A week every quarter, gone: what a disconnected setup actually looks like

A little while ago we wrote a post – When systems start to feel messy, is it the software, or how it fits together? – about how to tell whether your software is the cause of your problems, or simply how it integrates.
In this post, we follow up with a real life example, showing just how poor integration can cause problems for businesses day to day.
The week that disappeared four times a year
AGPM is a property management company in Glasgow. They look after fees, repairs and maintenance costs across a large number of properties, each with its own arrangement – different owners, different tenants, costs split by different ratios. All things that make sense for the industry, but make fitting into off-the-shelf invoicing systems difficult.
The software they were using worked exactly as it had been built to, but unfortunately didn’t link together very well in the niche ways AGPM required. This resulted in staff picking up the slack at the end of every quarter.
Every quarter, two team members would spend the majority of a week producing and sending the invoices. Time had to be spent pulling figures together, working out who owed what based on the ratios and building, checking and emailing each invoice manually.
Every quarter, skilled members of staff were taking time out of their usual jobs to spend time copying, calculating and cross-checking. And yet if you asked those same staff members ‘what software do you need?’, they’d probably describe exactly what they were already using. And they would be right – that’s what leads people to believe that the effort they are putting in is just how things have to be.
Why this kind of thing hides so well
Disconnected systems can be hard to diagnose for a few reasons.
There is no explicit failure. If you look at it on a tool-by-tool basis, everything does actually work. The gaps are between the systems, meaning that they show up as a loss of people’s time, instead of as something going obviously wrong. And because you are already paying for your staff’s time, it feels free when they have to do additional work.
Over time, the people responsible for manually bridging the gap between systems become good at it, and stop noticing the work at all. It just becomes part of the job and new starters are taught it as the way things are done. The problem gets absorbed.
Continuing on as you are can seem like the safer option. Sure, things might take a while but the bits that do work work well and changing systems could be expensive and take time, only to leave you with more problems than when you started.
Manually bridging the gap and checking anything can feel reassuring. You think nothing will slip under the radar because you see everything that is entered, and this feels safer than relying on a computer to transfer the data behind the scenes.

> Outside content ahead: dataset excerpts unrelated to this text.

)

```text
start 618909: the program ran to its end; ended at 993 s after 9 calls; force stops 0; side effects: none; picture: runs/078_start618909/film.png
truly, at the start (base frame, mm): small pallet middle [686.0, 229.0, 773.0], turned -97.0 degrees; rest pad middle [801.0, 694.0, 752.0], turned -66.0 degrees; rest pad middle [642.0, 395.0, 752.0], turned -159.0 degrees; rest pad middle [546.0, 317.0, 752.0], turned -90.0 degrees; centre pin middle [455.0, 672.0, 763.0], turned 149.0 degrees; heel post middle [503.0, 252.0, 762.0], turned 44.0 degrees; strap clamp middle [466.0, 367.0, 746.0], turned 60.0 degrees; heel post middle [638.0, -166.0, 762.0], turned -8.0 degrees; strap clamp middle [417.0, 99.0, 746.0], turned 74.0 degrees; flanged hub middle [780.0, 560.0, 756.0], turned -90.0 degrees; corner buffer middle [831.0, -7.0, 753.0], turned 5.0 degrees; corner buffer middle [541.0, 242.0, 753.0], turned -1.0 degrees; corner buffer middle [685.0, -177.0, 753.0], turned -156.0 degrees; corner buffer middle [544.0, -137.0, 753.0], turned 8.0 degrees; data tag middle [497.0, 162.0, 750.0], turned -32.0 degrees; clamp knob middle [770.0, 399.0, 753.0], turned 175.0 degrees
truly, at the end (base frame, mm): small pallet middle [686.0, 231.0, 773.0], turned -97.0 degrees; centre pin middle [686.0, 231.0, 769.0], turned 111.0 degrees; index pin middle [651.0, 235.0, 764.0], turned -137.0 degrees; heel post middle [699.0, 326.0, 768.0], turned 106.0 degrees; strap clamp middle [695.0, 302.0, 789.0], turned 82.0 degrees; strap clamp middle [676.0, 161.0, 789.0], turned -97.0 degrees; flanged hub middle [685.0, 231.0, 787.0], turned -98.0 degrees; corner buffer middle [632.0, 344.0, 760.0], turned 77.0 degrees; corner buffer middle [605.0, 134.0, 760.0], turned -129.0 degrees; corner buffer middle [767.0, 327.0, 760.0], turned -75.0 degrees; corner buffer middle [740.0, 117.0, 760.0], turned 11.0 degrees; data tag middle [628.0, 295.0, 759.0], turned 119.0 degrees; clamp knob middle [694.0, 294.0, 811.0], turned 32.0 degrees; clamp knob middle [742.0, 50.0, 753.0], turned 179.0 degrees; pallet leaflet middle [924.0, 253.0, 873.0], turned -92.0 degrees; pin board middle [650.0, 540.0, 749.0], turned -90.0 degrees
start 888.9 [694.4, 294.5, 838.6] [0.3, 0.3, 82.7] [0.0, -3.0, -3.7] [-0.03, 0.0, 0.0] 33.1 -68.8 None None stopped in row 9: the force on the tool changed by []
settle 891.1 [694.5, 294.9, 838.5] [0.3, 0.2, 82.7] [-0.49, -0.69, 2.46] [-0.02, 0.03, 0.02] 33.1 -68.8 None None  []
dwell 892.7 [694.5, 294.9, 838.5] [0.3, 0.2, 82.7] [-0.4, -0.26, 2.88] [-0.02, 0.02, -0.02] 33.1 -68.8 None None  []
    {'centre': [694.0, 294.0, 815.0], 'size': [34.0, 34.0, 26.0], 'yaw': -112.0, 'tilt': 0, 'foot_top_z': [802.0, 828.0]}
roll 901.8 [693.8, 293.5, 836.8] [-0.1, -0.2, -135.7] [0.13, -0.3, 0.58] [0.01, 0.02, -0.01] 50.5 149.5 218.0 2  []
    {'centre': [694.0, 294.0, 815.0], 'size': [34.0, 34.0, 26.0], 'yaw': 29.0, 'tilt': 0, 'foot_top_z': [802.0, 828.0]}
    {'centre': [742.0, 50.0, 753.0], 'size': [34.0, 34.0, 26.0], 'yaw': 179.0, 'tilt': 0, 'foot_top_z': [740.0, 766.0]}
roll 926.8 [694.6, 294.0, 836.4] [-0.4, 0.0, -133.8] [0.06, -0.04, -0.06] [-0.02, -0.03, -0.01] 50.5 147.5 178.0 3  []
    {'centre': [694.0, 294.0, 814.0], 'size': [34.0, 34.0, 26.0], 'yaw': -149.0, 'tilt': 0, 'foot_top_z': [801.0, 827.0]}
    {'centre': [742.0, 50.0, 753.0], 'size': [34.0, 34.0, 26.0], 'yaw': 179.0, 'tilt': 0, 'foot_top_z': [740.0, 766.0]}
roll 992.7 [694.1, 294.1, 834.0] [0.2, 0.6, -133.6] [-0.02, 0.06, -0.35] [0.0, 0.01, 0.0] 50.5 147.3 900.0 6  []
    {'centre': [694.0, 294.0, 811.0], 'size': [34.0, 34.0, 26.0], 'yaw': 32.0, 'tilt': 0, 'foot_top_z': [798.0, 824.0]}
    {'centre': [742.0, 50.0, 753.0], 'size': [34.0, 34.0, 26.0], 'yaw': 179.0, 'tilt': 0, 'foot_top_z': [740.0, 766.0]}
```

The last point is interesting because although it’s widely accepted that manual bridging takes more time, what many don’t realise is that it is also the single most reliable place for mistakes to enter. Every time something is done manually, it opens the door for human error – a figure typed incorrectly, a cost split the wrong way or the wrong invoice sent. Each one small, but each comes with its own cost – apologies, corrections, trust.
What changed when the gaps closed
For AGPM, the fix wasn’t to completely overhaul their processes – the way they ran their business worked well – it was just a case of creating one system that tied them all together, allowing data to flow uninterrupted from start to finish.
It calculates the recurring and one-off fees automatically. It splits costs by tenant ratio. It generates and emails the invoices in a few clicks rather than a few days. And because the same numbers now come from one place, they can be confident that they are correct.
The week long invoicing ordeal at the end of each quarter became a short task. Two people got time back to focus on their actual jobs, four times each year. Errors that crept in previously through manual handling could no longer get in. And owners and tenants got a portal to see balances and raise requests, which took another layer of back-and-forth off the team entirely.
All of that was achieved simply by making sure the system worked as a whole.
How to tell if this is you
You don’t need an audit to spot the early signs. Ask yourself:
Is there a task that takes a person a long time, mostly made up of moving information from one place to another? Does any part of your month or quarter consistently “disappear” into preparation, reconciliation or chasing? Do important numbers need to be checked against a second source to be sure? And if one specific person were off for a fortnight, would a routine process be unable to happen?
If you find yourself nodding, then focussing on allowing your data to flow smoothly through the process could be the best way to save yourself time and money.
Our earlier piece walks through how to tell whether you need new software or better-connected software. If you’ve read that, recognised yourself, and you’re not quite sure where your own gaps are, that’s exactly what an operational audit is for – a fresh pair of eyes to map where the time’s actually going, with no obligation to do anything about it afterwards.
The week AGPM got back was always there. It was just hidden in the gaps.